Thursday, June 10, 2010

Iceland Day 0: Reykjavik

I blog from my tiny hotel room at the CenterHotel Klöpp in charming downtown Reykjavik, Iceland. It's 5:30 a.m. for my Pacific Time-body, though already 12:30 p.m. here. Despite having gotten only about 11 hours of sleep (about six of those were of any quality) in the past two days I am already loving it and eager to hit the town. But first a quick blog entry.

What I've learned: 10:40 p.m. is way too early for a red eye flight to NYC. Despite exhaustion before getting on board the plane, I managed only about 3.5 hours of sleep on the flight and never more than about 90 consecutive minutes. Following that with a 7+ hour layover at Terminal 7 at JFK blows, too. I ended up eating McDonald's twice! But I did get a great 15-minute chair massage (me sitting in one of those backward chairs getting massaged by somebody), which then included an additional 20 minutes in the Joe Mayo massage chair (Sharper Image style chair that squeezes you and beats you up but it feels good).

IcelandAir names its planes after the country's volcanoes. None are named after the one that just erupted in the glacier Eyjafjallajokull. Mine was Askja. I had one of the only seats without a working seat monitor. :( But no worries, an incredibly uneventful flight (in a good way). Oddity: of the at most four Asians I saw on the flight, three of us were in one row and we were all solo travelers.

This is my first trip out of the country in any real way. With all due respect to the sovereignty of Southern Ontario (Toronto) and Nogales, Mexico (which is directly across from Nogales, AZ), this time it counts—as in, without a passport this one cannot happen. As an international traveling virgin, I didn't expect having to go through airport security after I landed, which we did at Keflakvik Airport. It wasn't a horrible thing, but did take a while.

Being in the northernmost capital city in the world in June means all the elementary school lessons about daylight are true. This was the darkness we were greeted by at 12:30ish a.m. Or 0:30ish a.m. since we're on 24-hour time.

As Pekke, our FlyBus driver said, this is as dark as it gets and were the country not blanketed in clouds, we'd see the sun and the lights wouldn't even be on.

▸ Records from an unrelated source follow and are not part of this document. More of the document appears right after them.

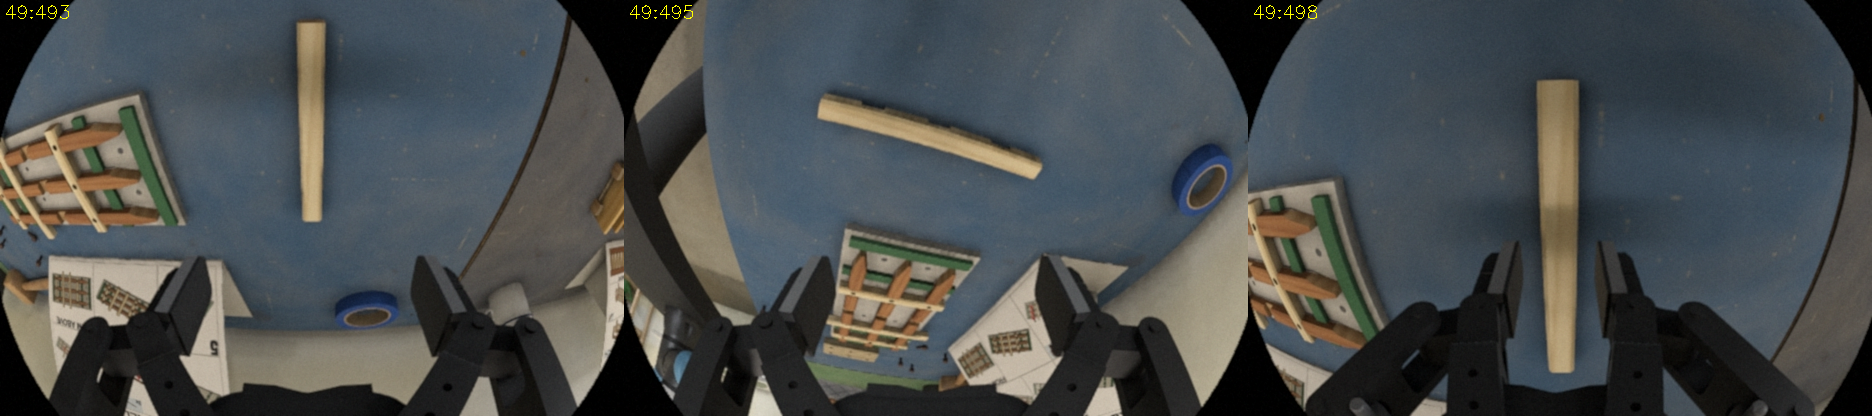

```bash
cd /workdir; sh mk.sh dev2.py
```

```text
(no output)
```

The European hotel experience took a bit of adjustment. When I got dropped off at the hotel, there was no one at the desk. I had emailed the hotel last week asking whether I needed to make special arrangements since I was getting in at like 1:30 a.m., but they assured me that this wouldn't be a problem with their 24-hour desk service. I saw a jacket and messenger bag on the chair but um, no human and no sign saying "be back in" or "if not here do ..."

After 10 minutes of literally standing there and calling out "hello" a few times, I pick up a phone on the desk and think about trying to call the hotel, and voila it rings before I dial. It sounds like someone picks up, but there's no voice. After a few seconds I say "hello" and no answer. Then a few seconds after that I see a guy emerge from a hall carrying a cell phone and he checks me in. Nice guy who explained that the only thing I'm going to be able to get to eat at 2 a.m. is from 1011, which is Iceland's 7-11. Btw, the few Icelanders I've met so far all speak practically perfect English.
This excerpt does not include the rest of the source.